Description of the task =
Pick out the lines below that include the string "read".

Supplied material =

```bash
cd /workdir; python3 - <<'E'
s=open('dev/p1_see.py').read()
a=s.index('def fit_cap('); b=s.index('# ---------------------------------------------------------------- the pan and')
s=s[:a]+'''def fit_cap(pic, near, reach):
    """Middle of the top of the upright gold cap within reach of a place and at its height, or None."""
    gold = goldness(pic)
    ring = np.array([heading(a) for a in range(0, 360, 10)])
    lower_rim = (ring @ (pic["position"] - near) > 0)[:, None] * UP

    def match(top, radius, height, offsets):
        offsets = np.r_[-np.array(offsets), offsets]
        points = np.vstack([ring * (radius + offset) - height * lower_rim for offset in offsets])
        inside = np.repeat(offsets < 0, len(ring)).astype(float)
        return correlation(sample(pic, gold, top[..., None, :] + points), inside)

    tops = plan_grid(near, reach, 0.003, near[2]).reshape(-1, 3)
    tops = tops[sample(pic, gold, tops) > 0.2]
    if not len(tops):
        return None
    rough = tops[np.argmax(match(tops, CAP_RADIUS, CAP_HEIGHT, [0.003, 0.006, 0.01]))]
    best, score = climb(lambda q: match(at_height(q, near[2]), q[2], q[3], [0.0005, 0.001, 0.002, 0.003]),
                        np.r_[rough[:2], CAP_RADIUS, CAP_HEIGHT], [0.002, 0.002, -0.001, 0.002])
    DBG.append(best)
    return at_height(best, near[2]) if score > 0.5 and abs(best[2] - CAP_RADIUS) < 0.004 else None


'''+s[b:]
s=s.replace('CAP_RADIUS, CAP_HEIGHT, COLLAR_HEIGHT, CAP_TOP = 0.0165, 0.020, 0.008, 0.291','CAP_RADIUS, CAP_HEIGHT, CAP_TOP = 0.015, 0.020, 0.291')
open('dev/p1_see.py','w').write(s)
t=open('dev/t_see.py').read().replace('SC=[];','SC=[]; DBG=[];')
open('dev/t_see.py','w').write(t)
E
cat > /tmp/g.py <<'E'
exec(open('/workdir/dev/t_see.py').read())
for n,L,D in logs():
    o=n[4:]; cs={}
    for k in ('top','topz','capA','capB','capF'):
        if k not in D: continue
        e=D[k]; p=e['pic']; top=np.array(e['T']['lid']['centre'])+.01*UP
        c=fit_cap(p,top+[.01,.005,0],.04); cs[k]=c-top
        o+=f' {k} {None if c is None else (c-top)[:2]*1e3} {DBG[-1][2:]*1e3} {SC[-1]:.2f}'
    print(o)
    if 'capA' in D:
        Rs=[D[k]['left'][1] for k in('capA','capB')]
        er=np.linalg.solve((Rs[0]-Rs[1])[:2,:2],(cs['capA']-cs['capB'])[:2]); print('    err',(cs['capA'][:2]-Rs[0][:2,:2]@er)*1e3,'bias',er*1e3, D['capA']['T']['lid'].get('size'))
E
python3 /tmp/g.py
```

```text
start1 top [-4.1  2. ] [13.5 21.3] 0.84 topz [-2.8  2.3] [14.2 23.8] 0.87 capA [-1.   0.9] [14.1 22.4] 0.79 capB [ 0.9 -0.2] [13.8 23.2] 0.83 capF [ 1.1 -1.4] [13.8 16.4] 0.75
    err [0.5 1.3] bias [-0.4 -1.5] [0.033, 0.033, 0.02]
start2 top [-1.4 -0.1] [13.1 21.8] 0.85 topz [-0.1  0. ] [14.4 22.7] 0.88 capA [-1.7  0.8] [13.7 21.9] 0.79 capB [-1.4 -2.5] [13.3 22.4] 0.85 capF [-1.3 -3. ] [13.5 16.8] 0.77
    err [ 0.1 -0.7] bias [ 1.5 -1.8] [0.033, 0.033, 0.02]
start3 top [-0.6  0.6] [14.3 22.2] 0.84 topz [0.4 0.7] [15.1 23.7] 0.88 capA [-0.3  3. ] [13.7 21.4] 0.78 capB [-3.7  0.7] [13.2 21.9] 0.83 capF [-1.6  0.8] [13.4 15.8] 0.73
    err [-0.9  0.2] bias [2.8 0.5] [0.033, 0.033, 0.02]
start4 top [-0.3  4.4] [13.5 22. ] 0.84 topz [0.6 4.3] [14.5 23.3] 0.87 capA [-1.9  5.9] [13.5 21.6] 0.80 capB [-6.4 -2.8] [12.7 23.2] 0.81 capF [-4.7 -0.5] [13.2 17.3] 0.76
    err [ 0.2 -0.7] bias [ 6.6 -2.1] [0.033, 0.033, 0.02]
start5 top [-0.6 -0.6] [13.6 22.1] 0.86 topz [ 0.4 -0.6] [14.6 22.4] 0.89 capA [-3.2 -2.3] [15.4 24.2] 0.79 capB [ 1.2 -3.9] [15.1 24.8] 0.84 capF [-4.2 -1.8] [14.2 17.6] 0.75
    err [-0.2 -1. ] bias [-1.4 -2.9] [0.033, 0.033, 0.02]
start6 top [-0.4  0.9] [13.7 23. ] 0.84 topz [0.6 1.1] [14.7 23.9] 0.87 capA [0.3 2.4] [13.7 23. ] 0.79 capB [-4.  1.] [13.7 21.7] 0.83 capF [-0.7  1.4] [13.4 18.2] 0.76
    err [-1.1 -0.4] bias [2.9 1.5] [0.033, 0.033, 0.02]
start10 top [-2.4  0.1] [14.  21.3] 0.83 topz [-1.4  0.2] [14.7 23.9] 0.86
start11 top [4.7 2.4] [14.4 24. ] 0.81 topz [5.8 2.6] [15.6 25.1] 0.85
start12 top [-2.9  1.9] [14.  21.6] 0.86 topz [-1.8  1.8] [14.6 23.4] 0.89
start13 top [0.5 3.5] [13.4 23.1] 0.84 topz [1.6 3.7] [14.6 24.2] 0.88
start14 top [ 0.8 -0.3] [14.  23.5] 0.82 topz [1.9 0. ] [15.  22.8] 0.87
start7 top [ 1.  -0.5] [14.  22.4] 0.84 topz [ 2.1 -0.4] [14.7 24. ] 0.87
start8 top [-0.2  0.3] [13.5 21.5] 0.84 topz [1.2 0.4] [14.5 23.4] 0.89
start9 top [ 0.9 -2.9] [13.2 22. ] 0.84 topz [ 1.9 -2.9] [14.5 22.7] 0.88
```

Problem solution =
s=open('dev/p1_see.py').read()
t=open('dev/t_see.py').read().replace('SC=[];','SC=[]; DBG=[];')
exec(open('/workdir/dev/t_see.py').read())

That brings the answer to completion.